Getting Your Emails Past Spam Filters

Most of us, however, are not spammers and have legitimate marketing, business, and personal messages, sent with good intentions that we need to ensure at least reach their target, hopefully to get read. Ways that emails can beat spam filters include:

– Whitelisting : Since most major email providers (Google, Yahoo and Microsoft) automatically exempt whitelisted addresses from more scanning, ask known contacts to whitelist your email address in their spam filter, or to add your address to their contact list.

– Use Sender Policy Framework (SPF) and DomainKeys Identified Mail (DKIM) and DMARC email authentication. For example, attaching DKIM signatures to an email (as an encrypted header), SPF records to link your emails back to the domain, and the DMARC protocol to protect your domain from unauthorised use e.g., spoofing are all (more technical) ways to indicate that your emails are not spam.

– Where possible, avoid using spam trigger words in the header and content of an email e.g., buy, ‘double your’, XXX, earn, cash bonus, etc. There are many large lists of spam trigger words online and the guiding principles are to avoid anything that is sensationalising or over-promising.

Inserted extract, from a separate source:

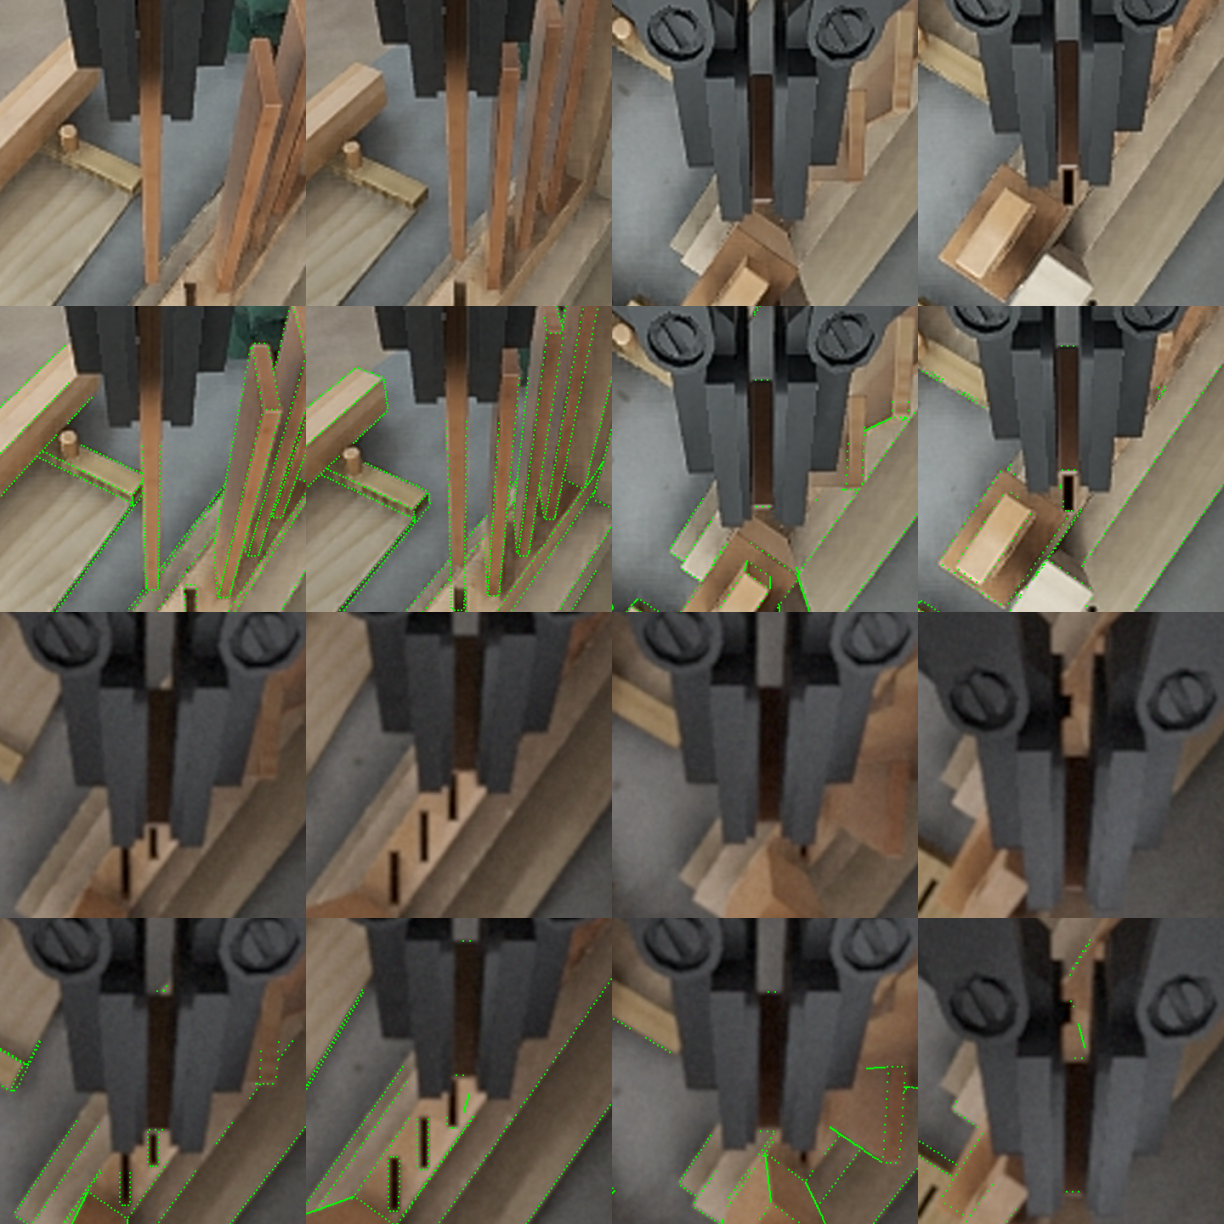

– Personalise emails e.g., with the recipient’s first name. This indicates that the email is less likely to be unsolicited.

– Avoid using odd formatting (to stand out), strange use of punctuation or strangely formatted fonts. All of these are common signs of spam.

– Keep your email deliverability rates high e.g., keep your email list clean (remove inactive users and invalid emails), make sure emails are compliant with current web laws, and add engaging text.

– Only provide links to reputable websites.

– Include an unsubscribe button/link in marketing emails.

– Pay attention to spelling and grammar – use spelling/grammar checkers, and proof-read emails.

– Make sure the ‘sent from’ name is easily recognisable e.g., your name and business name together.

What Does This Mean For Your Business?

The number of different factors that spam filters use to spot and isolate spam is, of course, good for us all, but can make it more challenging to design legitimate business emails that make it to their target. Paying attention to basic rules and checks (spelling, grammar, formatting, links, personalising, avoiding spam trigger words) and using a legitimate, well-maintained email account/platform with a clean list can provide a good basis for getting past spam filters. Looking into using SPF, DKIM and DMARC may also be worthwhile. It is important to get the best ROI in terms of time and money spent in creating and sending marketing and company communications emails and designing-in deliverability of emails is, therefore, vital.